Un propriétaire qui souhaite réaliser une isolation extérieure peut « empiéter » en surplomb sur une propriété voisine Les modalités de ce droit de surplomb sont fixées à l’article L.113-5-1 précité.

Cependant, pour que ce droit puisse s’exercer, l’isolation par l’extérieur doit être la seule solution technique permettant d’atteindre un niveau d’efficacité équivalent. Dès lors qu’une autre possibilité existe sans présenter un coût ou une complexité excessive, le droit de surplomb ne pourra pas être utilisé.

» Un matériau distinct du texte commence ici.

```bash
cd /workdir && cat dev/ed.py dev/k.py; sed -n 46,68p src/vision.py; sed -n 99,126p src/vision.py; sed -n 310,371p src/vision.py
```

La loi limite le surplomb du fonds voisin à 35 cm au plus, ce qui constitue une épaisseur suffisante au regard des techniques d’isolation. De plus, l’ouvrage ne peut être réalisé qu’à deux mètres au-dessus du pied du mur, de l’héberge ou du sol sauf accord des propriétaires des deux fonds sur une hauteur inférieure.

Une demande du propriétaire du bâtiment à isoler doit être faite au propriétaire du fonds voisin en vue de la réalisation de l’ouvrage d’isolation en surplomb et du bénéfice du droit d’accès. Le propriétaire voisin dispose alors de six mois pour s’opposer à cette demande pour un motif sérieux et légitime tenant à l’usage présent ou futur de sa propriété. Il peut également refuser l’accès à son fonds si la destination, la consistance, ou la jouissance du fonds en serait affectée de manière durable ou excessive.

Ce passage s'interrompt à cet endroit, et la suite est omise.